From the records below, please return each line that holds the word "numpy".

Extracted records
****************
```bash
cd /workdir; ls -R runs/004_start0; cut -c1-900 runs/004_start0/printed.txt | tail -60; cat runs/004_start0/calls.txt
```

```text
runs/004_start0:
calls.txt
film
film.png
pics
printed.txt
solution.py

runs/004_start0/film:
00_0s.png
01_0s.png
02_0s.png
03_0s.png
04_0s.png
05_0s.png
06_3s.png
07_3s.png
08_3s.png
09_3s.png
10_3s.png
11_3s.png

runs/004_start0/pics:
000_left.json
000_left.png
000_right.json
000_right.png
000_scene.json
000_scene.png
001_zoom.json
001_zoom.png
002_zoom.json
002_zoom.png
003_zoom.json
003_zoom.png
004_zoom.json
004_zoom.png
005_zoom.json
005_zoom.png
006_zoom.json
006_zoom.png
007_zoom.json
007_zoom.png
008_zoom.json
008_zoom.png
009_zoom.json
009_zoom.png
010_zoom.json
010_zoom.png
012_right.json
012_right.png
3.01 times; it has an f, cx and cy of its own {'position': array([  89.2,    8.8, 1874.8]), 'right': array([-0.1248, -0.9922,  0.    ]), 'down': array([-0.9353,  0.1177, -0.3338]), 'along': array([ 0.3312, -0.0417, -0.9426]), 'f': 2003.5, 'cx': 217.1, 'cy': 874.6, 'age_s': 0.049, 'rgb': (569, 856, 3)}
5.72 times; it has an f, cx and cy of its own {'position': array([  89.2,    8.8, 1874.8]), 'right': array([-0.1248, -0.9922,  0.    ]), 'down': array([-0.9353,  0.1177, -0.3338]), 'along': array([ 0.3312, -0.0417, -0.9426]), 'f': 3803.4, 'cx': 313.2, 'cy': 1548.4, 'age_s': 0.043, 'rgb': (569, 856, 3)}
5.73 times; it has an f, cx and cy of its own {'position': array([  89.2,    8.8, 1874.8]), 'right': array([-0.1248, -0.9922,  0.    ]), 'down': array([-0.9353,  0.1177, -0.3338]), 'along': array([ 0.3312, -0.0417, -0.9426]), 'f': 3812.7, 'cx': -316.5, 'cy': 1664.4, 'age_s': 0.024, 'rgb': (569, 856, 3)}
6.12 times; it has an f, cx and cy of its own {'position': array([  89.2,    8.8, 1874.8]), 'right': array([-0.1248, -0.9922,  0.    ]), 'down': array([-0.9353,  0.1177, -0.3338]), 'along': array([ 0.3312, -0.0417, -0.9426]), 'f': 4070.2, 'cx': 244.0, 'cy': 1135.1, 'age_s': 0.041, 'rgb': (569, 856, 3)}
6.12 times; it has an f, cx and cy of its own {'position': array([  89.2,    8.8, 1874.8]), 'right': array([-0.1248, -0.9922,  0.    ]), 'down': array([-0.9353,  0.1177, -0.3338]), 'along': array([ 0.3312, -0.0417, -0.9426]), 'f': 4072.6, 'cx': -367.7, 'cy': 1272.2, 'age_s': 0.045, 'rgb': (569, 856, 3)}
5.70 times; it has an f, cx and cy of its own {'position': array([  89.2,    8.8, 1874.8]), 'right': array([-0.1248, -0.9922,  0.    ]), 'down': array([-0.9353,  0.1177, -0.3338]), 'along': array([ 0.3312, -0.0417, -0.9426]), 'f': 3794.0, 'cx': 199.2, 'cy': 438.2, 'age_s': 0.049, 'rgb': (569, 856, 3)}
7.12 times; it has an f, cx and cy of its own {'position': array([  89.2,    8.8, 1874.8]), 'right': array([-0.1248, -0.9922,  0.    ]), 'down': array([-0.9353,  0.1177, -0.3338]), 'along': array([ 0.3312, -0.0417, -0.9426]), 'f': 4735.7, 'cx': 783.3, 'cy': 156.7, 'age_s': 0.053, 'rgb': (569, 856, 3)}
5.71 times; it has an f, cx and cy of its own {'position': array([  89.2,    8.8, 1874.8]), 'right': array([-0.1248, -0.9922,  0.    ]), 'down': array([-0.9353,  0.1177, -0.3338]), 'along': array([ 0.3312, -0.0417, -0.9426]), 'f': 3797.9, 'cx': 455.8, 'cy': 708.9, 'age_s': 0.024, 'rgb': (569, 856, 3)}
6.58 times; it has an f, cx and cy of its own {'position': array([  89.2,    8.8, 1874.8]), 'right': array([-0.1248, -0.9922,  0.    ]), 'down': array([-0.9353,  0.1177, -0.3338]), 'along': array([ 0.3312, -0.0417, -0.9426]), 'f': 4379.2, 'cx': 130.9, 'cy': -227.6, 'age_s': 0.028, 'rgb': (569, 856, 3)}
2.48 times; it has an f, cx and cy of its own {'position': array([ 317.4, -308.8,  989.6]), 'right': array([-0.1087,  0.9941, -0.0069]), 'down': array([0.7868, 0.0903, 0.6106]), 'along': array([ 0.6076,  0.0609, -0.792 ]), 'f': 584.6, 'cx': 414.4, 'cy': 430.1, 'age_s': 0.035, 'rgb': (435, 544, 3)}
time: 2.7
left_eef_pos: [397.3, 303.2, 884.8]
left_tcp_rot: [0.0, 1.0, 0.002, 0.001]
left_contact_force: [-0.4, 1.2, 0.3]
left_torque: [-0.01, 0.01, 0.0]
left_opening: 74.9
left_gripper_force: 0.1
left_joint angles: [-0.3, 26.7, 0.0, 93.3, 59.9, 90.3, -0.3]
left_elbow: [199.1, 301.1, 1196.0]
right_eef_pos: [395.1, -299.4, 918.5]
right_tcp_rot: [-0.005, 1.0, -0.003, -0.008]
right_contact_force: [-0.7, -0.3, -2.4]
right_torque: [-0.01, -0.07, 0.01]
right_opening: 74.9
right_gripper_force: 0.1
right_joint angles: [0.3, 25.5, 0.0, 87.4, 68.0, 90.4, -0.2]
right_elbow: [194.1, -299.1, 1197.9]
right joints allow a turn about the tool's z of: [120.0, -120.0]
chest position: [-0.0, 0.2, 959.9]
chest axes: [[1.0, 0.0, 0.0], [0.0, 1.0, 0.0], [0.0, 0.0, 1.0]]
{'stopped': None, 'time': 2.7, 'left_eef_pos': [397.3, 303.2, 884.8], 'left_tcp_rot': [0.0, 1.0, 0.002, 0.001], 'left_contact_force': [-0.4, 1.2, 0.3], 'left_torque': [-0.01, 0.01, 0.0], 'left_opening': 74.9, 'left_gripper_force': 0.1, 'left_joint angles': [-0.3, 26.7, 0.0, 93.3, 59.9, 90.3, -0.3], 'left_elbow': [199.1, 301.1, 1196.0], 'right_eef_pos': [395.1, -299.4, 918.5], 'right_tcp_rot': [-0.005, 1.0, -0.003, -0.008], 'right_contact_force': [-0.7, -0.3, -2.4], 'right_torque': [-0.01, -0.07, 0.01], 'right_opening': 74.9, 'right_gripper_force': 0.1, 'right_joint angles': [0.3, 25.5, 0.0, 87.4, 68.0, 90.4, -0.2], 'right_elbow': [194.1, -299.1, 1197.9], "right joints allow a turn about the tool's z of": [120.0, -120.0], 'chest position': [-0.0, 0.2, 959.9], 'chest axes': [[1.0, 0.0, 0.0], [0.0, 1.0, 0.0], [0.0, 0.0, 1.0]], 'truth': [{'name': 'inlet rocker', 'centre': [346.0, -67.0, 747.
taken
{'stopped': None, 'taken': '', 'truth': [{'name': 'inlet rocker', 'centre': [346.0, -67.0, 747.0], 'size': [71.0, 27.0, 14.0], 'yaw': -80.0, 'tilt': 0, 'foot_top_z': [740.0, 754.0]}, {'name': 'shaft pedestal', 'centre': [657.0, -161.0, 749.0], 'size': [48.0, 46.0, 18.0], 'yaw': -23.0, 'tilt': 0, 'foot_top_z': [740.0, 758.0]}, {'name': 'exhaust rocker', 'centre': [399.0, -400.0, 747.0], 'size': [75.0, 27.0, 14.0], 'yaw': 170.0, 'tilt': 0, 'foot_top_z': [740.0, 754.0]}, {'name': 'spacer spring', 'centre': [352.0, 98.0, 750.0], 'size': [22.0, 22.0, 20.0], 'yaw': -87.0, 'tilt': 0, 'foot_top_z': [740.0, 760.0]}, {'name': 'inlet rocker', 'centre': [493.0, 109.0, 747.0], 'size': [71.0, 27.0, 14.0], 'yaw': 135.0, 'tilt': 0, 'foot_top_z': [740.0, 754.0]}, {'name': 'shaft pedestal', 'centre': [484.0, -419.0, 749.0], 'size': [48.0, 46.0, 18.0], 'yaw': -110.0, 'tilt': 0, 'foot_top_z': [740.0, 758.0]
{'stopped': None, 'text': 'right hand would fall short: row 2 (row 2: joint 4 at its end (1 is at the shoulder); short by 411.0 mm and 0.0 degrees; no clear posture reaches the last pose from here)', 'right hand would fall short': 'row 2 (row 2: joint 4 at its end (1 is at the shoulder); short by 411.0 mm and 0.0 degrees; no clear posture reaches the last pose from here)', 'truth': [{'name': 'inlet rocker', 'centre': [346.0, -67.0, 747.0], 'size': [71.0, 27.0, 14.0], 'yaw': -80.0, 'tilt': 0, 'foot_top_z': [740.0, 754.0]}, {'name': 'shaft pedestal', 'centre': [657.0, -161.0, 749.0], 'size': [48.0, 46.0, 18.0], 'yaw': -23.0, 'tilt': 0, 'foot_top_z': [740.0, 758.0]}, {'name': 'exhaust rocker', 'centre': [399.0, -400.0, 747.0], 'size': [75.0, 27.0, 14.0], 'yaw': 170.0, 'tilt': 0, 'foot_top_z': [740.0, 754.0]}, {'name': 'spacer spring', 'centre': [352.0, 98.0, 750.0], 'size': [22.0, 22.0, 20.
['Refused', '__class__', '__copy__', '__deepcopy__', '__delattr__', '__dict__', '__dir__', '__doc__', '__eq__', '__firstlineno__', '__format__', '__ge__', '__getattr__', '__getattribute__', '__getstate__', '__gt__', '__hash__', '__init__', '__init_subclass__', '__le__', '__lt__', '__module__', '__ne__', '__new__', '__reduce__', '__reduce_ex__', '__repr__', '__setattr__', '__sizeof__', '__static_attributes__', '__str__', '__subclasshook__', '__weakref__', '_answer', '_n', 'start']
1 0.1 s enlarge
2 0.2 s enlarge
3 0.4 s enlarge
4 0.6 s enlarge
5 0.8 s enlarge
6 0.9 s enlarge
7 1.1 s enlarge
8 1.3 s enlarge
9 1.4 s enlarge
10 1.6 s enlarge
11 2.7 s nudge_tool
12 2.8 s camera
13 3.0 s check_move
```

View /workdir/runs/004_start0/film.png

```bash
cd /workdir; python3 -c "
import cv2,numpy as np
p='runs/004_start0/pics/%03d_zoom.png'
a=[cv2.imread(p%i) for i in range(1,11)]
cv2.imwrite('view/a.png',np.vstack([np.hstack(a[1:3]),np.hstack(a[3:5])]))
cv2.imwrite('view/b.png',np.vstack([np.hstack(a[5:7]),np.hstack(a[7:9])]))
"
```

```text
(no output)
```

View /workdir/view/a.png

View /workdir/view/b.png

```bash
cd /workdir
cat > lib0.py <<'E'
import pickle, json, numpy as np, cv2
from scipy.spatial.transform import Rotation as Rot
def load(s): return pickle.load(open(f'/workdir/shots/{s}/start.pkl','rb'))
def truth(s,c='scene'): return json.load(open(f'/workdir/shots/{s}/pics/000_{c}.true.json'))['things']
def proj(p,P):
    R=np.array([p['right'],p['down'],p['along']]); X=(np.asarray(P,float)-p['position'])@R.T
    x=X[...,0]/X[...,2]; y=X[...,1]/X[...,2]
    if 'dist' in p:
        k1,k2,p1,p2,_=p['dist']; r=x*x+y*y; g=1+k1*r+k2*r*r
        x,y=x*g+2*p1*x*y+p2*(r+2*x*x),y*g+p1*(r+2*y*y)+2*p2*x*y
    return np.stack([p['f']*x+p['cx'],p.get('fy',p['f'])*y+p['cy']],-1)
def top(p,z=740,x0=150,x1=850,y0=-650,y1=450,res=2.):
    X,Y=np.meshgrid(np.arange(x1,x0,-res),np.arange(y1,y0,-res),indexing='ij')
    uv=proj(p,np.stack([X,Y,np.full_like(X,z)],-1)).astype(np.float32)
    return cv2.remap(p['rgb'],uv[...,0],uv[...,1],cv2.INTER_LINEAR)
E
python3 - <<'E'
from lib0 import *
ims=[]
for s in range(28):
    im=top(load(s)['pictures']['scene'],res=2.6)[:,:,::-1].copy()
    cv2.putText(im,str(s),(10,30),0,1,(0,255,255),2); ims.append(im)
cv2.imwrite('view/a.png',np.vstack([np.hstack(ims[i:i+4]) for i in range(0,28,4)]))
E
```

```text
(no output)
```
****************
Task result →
import cv2,numpy as np
import pickle, json, numpy as np, cv2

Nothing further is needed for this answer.